Portals, patient photos pose possible security gaps

Staff must consider all possible holes in perimeter defenses, says Keith Fricke.

As the healthcare industry continues to confront cybersecurity threats and seek ways to improve defenses, it must consider every avenue that might lead to access to patient information.

Some potential gaps are not as obvious, and providers must look carefully at any potential gap in their perimeter defenses, says security professional Keith Fricke.

For example, there is a potential security gap within the patient portals that providers are offering to patients as they seek to comply with requirements of the electronic health records meaningful use program, says Fricke, principal consultant at tw-Security in Overland Park, Kan.

Many cyber criminals have the acumen to insert malicious code into frequently visited web sites, and when a person accesses the site, that code attempts to download to a user’s computer.
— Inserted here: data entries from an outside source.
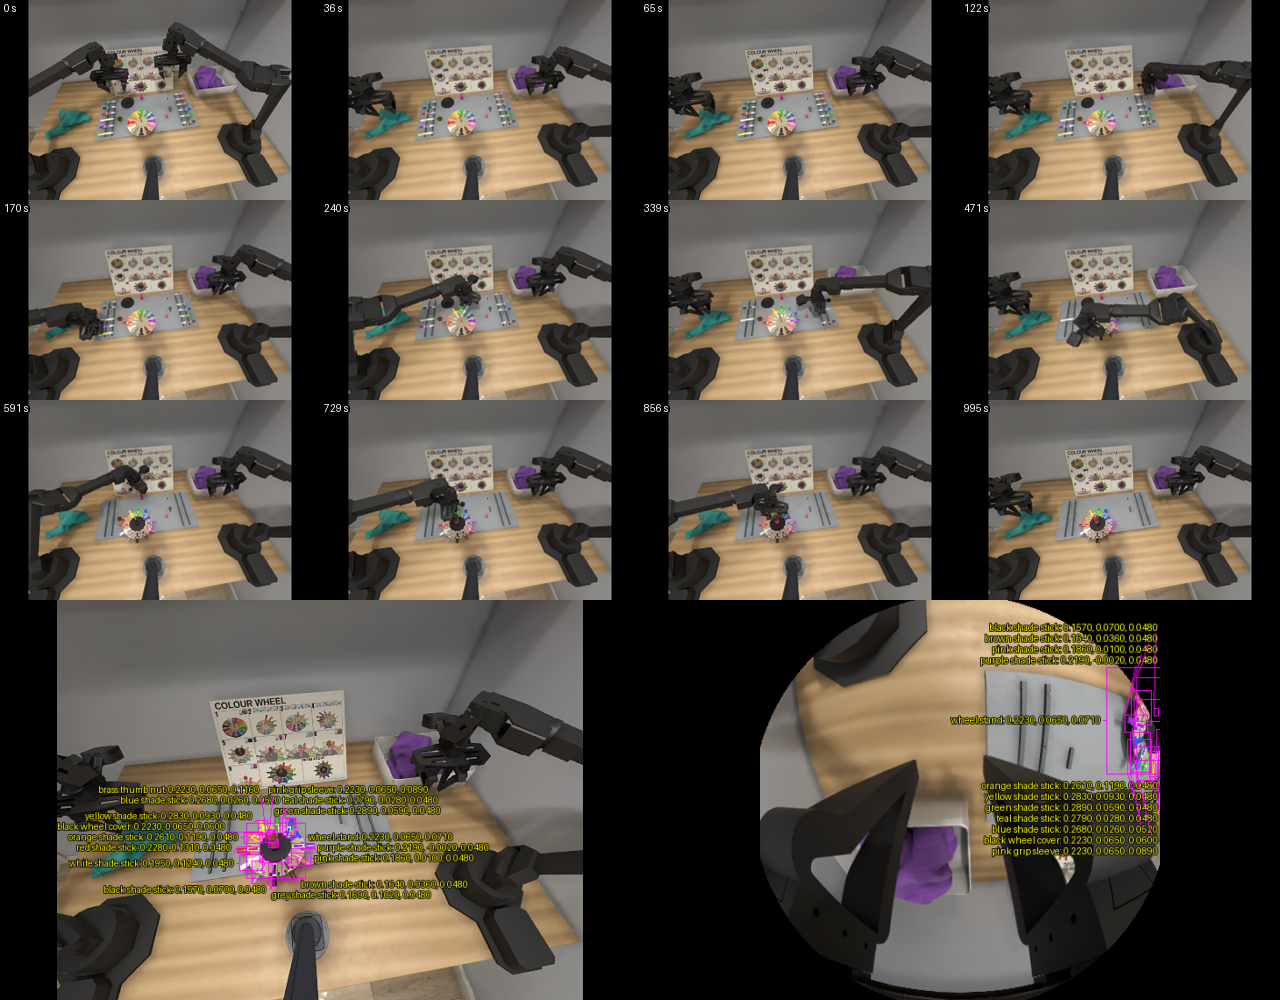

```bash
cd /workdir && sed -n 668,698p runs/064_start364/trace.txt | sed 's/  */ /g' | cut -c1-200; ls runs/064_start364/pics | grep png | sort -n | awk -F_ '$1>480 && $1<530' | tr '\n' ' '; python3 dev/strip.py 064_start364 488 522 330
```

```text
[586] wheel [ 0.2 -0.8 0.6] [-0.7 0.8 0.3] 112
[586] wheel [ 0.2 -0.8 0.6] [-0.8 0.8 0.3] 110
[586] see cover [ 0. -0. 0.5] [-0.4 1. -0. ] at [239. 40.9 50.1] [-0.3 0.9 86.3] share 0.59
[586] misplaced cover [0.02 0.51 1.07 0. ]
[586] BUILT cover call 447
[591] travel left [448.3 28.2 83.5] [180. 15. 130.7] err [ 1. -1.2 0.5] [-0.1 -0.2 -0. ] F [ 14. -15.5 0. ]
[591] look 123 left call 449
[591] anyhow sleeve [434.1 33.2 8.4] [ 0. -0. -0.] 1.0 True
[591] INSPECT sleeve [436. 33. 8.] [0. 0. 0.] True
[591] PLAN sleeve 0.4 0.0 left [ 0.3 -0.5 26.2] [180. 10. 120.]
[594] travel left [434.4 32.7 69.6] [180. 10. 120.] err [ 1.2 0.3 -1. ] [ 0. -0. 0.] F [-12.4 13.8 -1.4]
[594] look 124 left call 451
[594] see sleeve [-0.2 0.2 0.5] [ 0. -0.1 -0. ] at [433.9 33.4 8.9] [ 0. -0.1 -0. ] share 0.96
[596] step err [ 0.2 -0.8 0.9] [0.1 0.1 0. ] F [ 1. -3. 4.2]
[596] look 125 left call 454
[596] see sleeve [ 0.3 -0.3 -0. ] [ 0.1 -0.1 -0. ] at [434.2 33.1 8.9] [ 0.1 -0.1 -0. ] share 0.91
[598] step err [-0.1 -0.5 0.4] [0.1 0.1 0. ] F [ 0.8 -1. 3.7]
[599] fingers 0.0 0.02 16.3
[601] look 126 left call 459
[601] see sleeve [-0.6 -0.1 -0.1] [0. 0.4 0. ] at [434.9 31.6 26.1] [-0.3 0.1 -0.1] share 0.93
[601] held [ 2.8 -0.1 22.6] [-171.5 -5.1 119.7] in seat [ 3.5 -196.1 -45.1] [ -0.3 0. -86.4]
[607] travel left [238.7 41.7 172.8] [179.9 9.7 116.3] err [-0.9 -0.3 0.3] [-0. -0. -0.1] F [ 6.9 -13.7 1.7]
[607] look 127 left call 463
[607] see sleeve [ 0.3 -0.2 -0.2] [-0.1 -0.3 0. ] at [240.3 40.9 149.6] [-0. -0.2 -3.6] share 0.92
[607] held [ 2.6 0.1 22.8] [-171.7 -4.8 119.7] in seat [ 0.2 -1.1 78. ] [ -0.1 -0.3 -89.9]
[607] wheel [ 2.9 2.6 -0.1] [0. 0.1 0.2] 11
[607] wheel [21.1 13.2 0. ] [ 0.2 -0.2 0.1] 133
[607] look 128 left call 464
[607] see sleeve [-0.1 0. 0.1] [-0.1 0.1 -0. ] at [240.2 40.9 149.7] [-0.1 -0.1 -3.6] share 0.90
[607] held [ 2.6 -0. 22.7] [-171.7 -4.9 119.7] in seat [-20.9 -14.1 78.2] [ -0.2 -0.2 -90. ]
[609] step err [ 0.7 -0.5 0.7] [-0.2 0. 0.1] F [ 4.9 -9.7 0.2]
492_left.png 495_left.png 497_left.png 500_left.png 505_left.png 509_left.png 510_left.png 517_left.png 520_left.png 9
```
If a user’s computer doesn’t have security controls and becomes infected with the malicious code, and then the user accesses the hospital’s patient portal, malware might be able to give a criminal access the patient’s infected computer, and the criminal may learn of the patient portal, Fricke says.

The criminal could insert code on an insecure portal and attempt to infect other users visiting the portal. Over time, a criminal could harvest individual PHI from the growing number of compromised patient home computers, Fricke contends.

Another security worry for Fricke is the lack of attention to securing digital photos of patients taken in a hospital’s wound department or taken by Sexual Assault Nurse Examiners (SANE) in emergency departments.

Photos used to be taken with a camera that produced instant photos on film. Today, digital cameras are used, and not of them are secure devices, Fricke contends. Photos of wounds may contain patient information, such as a ruler with a patient’s name and medical record number written on it. SANE protocols usually include taking a series of photos that start and end with the victim holding a grease board containing their name and medical record number. Photos with these characteristics are considered protected health information, Fricke says.

These types of back-door vulnerabilities need as much attention as risks that are more obvious and are getting more press, Fricke believes, and security professionals need to look at workflow processes and be well read on consumer vulnerabilities that may impact perimeter defenses.

Fricke will make a presentation on security considerations when taking patient photos during the International Conference on Forensic Nursing Science and Practice, September 29 to October 2 in Denver.